In plain English: how ScratchPulse™ compares Maryland scratch tickets
Best Value: compares estimated remaining prize value against ticket cost.Best Odds: compares estimated chance of winning the selected prize size, from any prize to top prize odds.Important: rankings are informational estimates, not predictions. Most scratch tickets have negative expected value, and no result is guaranteed.
ScratchPulse™ compares Maryland scratch tickets based on what appears to be left today, not only the odds printed when a game first launched.

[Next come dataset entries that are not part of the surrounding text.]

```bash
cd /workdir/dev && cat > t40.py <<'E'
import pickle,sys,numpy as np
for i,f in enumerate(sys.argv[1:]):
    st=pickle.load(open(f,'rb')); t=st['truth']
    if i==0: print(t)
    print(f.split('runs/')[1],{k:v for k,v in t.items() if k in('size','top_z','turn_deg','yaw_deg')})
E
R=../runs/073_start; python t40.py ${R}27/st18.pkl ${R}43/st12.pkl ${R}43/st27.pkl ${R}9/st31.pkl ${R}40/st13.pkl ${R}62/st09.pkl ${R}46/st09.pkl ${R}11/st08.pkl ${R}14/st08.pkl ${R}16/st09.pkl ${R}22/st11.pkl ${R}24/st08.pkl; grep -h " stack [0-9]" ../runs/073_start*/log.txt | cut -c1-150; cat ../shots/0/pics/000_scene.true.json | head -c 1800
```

Maryland Lottery ticket pages provide useful public data, including ticket price, game number, game start date, posted probability of winning, current prizes remaining, starting prize counts, and a records-last-updated date. ScratchPulse uses that posted prize data as the main source for Maryland rankings.
Maryland also publishes a Top 40 scratch-offs page with percent sold for those games. ScratchPulse uses that percent-sold field when it is available, and uses a prize-depletion estimate for other Maryland tickets.
How Maryland tickets remaining are estimated
ScratchPulse first estimates the original number of tickets from the total starting prize count and the posted overall odds.
estimated starting tickets = total starting prizes × posted overall odds
For Maryland games that appear on the official Top 40 page, ScratchPulse estimates current tickets left from the posted percent-sold value.
estimated tickets left = estimated starting tickets × (1 − percent sold)
For Maryland games that do not have percent-sold data, ScratchPulse estimates tickets left from common prize-tier depletion. In plain English, it looks at how much of the larger common prize tiers remain and uses those ratios as a proxy for how much of the ticket pool may still be unsold.
These are estimates, not official Maryland Lottery ticket counts. They are meant to make currently listed Maryland tickets easier to compare across Best Value and Best Odds views.
Best Value methodology
Best Value compares the estimated remaining prize value of a ticket against its cost. It looks beyond the advertised top prize and focuses on the current prize pool, estimated tickets left, and ticket price.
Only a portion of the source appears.